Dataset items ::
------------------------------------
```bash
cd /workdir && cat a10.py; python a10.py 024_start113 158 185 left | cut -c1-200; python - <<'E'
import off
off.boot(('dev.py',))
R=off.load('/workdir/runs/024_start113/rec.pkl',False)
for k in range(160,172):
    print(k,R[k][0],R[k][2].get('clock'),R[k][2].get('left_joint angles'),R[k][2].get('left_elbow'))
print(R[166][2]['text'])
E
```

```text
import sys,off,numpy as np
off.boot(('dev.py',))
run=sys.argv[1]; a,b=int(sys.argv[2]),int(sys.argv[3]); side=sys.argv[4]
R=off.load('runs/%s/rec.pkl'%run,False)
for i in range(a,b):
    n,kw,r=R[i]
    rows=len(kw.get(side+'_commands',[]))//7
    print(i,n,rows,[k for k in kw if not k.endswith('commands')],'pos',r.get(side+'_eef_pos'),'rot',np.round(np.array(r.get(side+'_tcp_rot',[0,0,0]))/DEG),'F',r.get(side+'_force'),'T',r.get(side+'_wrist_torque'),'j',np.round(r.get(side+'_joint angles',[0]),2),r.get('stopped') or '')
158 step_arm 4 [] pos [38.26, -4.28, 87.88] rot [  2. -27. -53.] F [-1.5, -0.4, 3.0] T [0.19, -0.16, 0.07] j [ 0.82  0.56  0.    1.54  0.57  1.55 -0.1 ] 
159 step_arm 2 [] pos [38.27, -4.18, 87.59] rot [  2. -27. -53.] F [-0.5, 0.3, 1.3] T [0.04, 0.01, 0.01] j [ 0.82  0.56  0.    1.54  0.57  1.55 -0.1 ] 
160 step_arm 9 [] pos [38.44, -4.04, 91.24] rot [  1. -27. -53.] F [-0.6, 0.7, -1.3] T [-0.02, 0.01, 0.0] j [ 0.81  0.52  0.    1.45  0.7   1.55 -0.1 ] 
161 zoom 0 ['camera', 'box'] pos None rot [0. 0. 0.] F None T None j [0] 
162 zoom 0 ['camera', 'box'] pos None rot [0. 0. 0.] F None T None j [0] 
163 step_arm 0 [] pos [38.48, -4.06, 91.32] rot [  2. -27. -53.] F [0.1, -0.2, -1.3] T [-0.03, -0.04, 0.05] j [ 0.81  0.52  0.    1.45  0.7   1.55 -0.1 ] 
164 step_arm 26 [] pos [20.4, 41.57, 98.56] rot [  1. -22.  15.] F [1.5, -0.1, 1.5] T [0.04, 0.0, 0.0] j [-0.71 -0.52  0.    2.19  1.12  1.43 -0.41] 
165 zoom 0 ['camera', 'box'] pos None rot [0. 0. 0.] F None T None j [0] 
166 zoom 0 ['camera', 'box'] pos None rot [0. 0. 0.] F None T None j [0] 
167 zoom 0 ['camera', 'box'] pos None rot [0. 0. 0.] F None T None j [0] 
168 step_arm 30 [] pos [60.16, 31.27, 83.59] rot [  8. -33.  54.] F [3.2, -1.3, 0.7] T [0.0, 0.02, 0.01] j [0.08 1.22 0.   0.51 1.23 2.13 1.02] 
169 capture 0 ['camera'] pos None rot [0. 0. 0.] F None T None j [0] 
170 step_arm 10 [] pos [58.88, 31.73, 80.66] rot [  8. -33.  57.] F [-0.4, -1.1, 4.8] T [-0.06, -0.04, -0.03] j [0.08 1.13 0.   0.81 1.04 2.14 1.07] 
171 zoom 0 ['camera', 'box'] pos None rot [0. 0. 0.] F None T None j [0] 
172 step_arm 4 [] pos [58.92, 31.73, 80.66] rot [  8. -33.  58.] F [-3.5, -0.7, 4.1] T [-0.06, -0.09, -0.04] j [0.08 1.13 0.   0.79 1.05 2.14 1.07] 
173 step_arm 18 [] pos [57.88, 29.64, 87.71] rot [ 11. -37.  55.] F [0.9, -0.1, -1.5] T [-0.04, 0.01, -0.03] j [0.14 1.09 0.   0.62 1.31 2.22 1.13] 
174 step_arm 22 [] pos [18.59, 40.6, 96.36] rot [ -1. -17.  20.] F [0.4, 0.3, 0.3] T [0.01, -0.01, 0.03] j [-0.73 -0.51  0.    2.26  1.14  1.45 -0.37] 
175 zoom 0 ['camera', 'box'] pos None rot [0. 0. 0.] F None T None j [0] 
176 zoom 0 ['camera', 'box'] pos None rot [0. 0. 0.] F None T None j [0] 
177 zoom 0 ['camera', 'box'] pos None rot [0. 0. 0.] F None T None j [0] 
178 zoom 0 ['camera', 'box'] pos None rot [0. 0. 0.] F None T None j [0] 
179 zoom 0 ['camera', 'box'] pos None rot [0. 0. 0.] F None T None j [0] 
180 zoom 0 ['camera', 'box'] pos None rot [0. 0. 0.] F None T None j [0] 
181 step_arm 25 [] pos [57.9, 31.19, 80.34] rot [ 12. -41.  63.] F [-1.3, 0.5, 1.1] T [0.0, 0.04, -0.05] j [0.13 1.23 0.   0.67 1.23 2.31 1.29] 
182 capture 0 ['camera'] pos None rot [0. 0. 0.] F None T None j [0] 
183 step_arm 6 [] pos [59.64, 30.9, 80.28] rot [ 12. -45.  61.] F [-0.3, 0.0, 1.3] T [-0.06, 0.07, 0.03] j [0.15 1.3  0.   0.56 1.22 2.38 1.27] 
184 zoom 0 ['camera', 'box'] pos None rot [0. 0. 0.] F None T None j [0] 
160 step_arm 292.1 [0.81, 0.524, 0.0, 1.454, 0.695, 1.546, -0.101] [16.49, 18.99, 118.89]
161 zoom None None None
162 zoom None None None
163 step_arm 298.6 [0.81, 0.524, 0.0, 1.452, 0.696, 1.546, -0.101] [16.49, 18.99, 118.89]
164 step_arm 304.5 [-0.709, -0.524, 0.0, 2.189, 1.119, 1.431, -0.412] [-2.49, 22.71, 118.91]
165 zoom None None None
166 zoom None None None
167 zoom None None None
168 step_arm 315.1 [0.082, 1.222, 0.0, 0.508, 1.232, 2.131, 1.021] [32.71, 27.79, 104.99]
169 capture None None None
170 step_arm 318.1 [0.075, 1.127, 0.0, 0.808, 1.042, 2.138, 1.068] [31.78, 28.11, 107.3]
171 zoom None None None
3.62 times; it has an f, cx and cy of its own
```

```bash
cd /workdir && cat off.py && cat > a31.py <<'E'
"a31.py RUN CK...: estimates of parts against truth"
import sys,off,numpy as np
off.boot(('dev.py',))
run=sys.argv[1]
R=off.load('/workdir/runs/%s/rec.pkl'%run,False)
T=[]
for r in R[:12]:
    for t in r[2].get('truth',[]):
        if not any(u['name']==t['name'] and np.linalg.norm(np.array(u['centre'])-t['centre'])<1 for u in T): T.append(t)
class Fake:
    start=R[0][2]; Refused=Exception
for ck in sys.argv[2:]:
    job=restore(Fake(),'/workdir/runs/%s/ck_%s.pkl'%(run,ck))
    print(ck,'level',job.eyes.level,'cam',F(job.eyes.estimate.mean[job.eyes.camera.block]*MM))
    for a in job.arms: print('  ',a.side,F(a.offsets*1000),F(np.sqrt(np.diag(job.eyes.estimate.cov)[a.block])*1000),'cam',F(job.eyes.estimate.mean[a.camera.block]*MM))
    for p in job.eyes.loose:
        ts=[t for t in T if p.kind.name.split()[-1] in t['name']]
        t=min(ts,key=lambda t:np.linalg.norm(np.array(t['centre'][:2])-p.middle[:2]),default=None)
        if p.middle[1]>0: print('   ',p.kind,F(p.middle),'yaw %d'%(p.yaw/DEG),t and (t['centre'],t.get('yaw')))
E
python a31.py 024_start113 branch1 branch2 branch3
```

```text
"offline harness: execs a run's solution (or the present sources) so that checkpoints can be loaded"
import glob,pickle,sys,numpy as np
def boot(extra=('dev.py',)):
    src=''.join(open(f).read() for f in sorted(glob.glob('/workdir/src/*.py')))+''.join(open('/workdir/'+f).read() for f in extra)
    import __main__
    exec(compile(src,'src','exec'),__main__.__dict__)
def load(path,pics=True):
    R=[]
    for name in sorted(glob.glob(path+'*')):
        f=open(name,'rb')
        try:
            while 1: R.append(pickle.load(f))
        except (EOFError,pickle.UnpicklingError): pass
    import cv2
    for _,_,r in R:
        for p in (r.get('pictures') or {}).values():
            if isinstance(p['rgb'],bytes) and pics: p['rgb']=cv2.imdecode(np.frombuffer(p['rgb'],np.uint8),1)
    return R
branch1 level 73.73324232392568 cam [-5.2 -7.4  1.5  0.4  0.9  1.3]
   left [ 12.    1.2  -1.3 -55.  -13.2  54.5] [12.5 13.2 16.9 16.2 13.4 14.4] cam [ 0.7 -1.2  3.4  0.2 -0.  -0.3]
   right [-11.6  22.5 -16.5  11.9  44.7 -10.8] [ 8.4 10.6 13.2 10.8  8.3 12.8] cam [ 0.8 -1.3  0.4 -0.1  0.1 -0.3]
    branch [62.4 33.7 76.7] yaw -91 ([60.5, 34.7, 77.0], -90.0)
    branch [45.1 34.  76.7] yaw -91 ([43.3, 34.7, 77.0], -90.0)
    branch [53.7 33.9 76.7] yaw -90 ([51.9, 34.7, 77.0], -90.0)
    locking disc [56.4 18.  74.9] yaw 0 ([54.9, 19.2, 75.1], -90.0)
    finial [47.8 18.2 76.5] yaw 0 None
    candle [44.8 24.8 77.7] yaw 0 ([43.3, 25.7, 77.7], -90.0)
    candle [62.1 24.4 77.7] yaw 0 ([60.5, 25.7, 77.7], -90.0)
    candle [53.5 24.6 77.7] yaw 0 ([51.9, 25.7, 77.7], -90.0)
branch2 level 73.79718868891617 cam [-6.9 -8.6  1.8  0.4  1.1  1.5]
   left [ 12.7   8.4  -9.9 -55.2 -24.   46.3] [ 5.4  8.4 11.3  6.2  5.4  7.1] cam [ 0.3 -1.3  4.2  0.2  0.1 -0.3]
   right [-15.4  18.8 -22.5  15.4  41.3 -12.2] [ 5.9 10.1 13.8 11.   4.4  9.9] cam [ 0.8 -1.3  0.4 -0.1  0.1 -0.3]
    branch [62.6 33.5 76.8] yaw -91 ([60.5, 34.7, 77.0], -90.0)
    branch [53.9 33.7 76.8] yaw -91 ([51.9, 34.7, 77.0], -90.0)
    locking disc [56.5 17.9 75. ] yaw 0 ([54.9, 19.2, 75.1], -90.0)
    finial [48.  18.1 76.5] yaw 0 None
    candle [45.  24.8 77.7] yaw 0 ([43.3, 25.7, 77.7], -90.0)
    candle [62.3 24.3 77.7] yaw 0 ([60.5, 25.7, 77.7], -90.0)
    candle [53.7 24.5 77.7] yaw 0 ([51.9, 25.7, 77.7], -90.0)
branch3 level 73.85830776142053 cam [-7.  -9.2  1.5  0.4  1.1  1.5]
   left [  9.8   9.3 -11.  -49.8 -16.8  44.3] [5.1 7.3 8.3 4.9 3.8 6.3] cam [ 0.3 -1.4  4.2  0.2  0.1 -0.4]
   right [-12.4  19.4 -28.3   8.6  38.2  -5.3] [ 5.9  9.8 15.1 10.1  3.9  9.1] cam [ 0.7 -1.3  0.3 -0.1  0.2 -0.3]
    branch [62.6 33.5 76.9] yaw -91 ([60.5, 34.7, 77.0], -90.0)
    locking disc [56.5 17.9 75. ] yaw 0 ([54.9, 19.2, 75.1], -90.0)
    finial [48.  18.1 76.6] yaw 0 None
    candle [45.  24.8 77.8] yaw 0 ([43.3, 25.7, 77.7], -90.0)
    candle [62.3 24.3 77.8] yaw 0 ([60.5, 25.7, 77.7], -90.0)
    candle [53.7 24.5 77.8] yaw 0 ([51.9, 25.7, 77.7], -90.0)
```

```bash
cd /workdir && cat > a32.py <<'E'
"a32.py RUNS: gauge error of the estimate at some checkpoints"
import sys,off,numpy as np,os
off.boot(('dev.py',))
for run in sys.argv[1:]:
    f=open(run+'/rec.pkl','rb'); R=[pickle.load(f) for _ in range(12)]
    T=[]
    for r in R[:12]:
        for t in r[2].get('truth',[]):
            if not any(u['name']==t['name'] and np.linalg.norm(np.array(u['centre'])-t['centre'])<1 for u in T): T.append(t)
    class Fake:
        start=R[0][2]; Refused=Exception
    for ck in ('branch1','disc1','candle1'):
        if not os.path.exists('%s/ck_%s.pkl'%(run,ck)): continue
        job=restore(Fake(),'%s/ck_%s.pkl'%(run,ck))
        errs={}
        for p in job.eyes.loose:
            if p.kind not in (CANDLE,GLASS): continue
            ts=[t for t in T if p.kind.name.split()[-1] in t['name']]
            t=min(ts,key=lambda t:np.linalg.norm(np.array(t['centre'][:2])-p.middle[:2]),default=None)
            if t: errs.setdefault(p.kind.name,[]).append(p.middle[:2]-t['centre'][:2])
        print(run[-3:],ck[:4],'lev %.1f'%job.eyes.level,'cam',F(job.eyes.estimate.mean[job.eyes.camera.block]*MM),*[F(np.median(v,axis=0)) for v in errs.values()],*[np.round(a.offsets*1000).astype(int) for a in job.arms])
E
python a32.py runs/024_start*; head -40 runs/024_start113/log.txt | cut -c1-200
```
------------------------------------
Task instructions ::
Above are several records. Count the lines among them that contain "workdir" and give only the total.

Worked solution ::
7